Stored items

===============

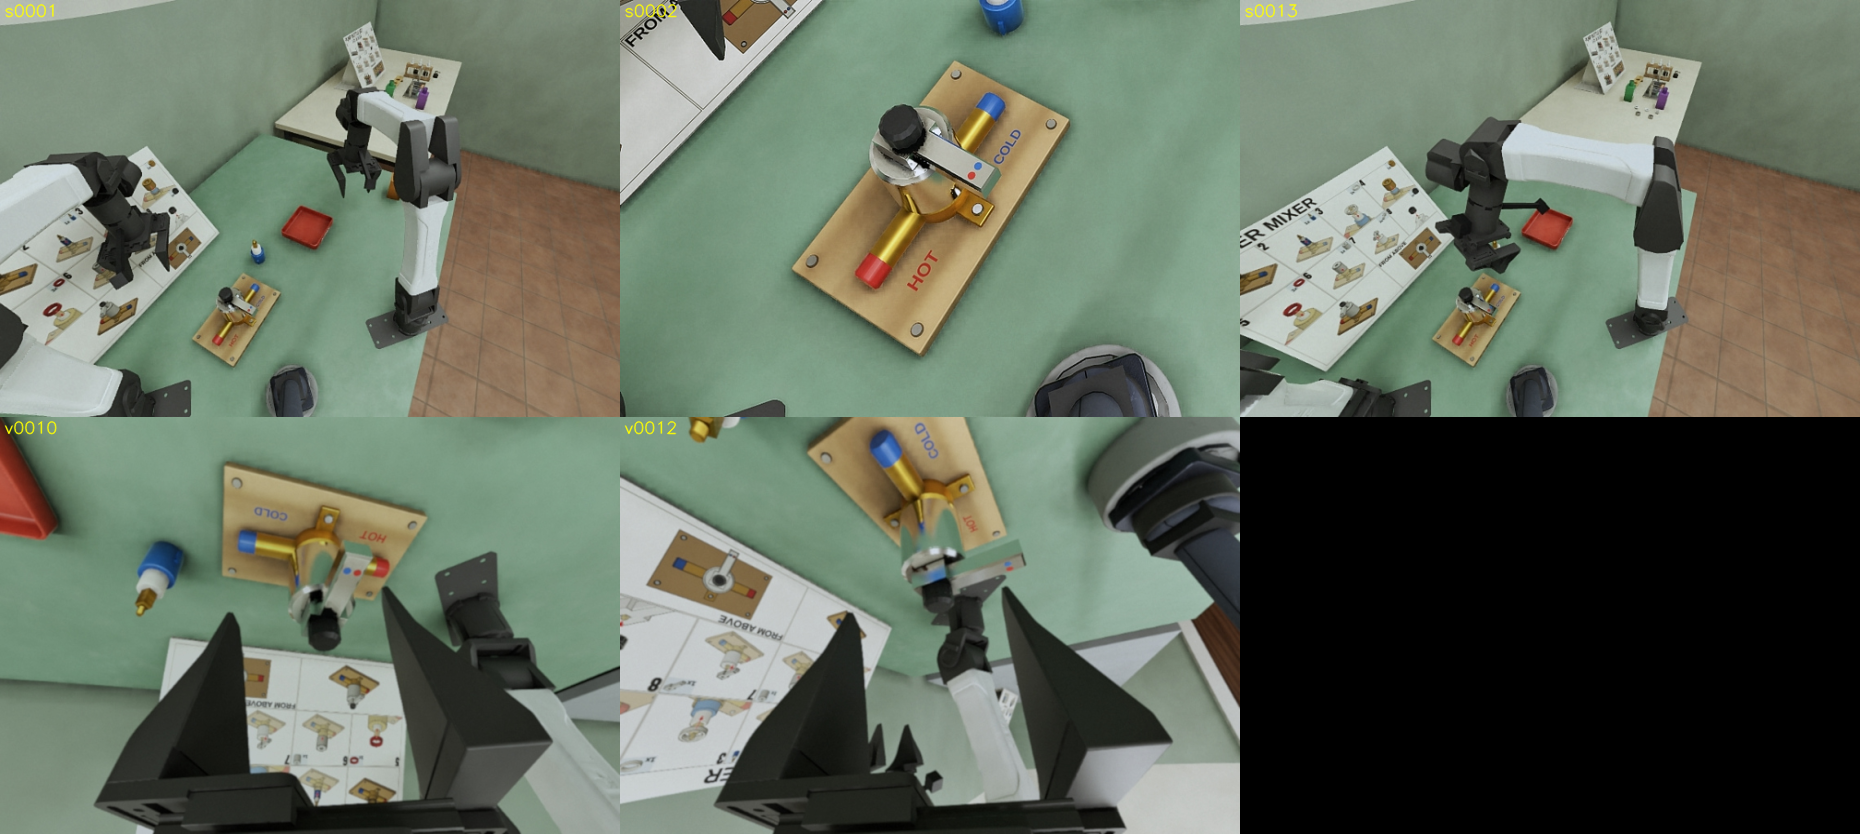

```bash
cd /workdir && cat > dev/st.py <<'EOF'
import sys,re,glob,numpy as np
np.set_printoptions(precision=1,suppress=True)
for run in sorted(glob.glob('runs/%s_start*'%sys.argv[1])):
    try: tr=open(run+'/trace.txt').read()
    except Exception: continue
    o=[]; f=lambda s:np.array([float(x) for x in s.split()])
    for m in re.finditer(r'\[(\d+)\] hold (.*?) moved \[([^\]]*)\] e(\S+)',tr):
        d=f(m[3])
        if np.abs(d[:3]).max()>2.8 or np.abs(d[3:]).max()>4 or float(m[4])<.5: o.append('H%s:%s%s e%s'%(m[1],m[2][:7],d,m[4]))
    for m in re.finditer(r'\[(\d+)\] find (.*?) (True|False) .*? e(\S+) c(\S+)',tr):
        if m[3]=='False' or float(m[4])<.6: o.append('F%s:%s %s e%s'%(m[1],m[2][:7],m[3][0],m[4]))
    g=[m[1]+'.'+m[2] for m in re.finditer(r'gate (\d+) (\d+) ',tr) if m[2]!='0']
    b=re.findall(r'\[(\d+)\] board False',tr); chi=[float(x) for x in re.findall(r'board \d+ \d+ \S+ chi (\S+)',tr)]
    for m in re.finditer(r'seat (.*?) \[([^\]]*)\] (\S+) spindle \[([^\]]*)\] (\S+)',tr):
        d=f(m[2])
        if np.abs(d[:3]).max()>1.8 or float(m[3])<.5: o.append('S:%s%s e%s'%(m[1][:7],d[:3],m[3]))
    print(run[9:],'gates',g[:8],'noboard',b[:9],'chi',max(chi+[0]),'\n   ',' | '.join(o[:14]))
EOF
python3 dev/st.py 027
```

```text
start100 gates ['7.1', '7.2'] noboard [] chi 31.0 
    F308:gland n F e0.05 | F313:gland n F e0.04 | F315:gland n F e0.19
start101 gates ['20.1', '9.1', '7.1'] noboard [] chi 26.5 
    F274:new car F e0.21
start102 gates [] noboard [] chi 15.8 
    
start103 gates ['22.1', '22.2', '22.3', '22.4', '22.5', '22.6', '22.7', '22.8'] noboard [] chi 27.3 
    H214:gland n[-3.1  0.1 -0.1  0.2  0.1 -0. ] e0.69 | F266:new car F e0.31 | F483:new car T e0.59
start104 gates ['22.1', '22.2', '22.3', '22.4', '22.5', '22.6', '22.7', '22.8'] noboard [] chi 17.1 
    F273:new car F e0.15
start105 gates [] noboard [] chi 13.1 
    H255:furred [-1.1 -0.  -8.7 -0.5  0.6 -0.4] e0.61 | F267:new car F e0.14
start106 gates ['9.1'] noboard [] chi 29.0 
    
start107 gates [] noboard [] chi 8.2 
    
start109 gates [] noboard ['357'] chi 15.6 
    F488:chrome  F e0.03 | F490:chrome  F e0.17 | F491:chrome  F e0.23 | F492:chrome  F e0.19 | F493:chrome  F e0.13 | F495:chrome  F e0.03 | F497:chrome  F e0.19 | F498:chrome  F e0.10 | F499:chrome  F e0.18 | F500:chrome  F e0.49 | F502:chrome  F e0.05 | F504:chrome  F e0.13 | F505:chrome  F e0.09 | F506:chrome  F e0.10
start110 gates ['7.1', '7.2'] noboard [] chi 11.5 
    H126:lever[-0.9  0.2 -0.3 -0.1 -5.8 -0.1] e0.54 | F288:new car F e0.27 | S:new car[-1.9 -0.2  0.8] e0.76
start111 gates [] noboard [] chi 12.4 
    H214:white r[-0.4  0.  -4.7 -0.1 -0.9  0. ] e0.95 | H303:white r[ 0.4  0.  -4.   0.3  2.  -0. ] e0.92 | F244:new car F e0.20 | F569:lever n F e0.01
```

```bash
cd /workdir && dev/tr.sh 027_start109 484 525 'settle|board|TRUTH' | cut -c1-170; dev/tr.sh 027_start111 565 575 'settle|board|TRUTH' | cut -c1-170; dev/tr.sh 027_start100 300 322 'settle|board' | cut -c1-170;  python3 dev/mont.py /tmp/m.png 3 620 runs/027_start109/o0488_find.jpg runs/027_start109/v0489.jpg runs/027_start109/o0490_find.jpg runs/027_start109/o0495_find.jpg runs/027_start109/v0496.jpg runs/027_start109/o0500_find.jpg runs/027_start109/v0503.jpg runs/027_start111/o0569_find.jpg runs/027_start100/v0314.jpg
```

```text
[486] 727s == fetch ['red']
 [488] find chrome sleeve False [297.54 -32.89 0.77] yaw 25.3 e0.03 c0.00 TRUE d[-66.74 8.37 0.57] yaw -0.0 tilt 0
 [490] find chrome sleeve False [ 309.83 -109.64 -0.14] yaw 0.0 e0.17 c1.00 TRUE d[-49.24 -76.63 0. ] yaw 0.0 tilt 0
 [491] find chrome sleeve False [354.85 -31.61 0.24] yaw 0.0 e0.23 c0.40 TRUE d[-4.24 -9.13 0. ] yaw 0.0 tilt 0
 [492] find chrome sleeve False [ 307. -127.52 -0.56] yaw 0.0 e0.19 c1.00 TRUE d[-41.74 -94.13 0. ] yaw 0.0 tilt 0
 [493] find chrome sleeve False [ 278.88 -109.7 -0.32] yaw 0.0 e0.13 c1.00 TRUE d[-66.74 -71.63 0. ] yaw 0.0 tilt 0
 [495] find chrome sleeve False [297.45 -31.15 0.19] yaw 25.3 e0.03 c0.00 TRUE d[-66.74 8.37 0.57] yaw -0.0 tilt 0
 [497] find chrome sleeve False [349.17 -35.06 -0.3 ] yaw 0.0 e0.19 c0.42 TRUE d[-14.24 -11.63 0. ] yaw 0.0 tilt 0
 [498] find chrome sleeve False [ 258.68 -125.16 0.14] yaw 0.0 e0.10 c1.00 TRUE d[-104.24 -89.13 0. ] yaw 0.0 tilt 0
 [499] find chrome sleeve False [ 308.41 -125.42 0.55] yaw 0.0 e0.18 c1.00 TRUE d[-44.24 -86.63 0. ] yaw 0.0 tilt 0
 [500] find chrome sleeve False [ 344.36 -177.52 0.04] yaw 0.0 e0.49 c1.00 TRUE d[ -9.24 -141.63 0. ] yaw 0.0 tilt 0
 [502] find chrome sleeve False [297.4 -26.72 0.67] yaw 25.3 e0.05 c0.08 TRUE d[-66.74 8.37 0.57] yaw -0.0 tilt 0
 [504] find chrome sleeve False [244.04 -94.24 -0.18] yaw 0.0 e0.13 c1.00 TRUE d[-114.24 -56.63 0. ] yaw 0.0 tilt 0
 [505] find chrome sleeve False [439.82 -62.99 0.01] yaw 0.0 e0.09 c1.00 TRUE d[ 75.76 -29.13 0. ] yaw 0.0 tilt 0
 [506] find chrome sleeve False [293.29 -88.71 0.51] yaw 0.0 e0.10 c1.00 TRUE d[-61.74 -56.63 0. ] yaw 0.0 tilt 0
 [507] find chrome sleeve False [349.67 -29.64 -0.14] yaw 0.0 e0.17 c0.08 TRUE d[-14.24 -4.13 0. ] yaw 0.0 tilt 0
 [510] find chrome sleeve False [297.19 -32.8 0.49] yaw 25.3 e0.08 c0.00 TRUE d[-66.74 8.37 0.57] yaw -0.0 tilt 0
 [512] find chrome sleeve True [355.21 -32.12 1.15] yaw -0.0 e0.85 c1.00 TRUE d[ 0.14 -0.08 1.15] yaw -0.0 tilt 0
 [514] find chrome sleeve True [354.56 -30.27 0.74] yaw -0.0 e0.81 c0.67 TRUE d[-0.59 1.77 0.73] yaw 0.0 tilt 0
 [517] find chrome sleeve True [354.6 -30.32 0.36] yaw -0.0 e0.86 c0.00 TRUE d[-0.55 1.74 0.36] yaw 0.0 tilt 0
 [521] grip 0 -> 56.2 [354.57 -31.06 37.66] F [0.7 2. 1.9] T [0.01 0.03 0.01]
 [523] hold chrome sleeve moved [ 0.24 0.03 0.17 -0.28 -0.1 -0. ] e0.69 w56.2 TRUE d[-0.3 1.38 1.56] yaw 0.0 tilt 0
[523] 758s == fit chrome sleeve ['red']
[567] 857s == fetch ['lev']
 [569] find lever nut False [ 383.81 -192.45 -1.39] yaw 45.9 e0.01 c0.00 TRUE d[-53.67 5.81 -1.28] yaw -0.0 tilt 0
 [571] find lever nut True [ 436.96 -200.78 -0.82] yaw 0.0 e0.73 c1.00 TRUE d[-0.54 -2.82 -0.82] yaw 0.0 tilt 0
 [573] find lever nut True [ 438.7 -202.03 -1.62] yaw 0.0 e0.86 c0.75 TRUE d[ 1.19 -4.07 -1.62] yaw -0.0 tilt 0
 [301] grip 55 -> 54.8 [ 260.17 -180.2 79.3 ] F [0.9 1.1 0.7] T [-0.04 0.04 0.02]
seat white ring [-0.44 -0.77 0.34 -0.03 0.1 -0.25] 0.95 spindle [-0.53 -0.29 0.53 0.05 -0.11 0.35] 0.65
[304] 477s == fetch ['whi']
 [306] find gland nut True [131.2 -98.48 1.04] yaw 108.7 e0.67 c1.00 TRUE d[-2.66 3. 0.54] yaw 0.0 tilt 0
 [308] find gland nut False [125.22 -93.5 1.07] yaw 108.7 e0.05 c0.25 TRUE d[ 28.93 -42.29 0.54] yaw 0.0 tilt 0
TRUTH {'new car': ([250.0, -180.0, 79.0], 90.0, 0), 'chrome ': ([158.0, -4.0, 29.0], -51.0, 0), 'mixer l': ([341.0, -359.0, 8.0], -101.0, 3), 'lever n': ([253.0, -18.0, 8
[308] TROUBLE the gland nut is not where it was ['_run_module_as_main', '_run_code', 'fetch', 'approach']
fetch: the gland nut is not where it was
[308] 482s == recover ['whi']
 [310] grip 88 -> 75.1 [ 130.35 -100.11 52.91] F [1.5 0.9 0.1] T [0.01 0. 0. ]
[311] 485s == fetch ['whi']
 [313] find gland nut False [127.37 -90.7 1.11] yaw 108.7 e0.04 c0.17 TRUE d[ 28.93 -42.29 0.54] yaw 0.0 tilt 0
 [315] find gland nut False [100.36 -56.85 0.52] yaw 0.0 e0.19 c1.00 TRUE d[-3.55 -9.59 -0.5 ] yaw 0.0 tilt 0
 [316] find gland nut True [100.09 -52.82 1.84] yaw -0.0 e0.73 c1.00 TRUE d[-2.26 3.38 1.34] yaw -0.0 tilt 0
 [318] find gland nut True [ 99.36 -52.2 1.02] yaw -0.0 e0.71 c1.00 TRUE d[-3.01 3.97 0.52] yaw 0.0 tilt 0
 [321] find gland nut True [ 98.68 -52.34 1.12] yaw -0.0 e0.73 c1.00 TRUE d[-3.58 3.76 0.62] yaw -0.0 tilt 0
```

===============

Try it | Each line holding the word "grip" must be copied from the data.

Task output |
 [521] grip 0 -> 56.2 [354.57 -31.06 37.66] F [0.7 2. 1.9] T [0.01 0.03 0.01]
 [301] grip 55 -> 54.8 [ 260.17 -180.2 79.3 ] F [0.9 1.1 0.7] T [-0.04 0.04 0.02]
 [310] grip 88 -> 75.1 [ 130.35 -100.11 52.91] F [1.5 0.9 0.1] T [0.01 0. 0. ]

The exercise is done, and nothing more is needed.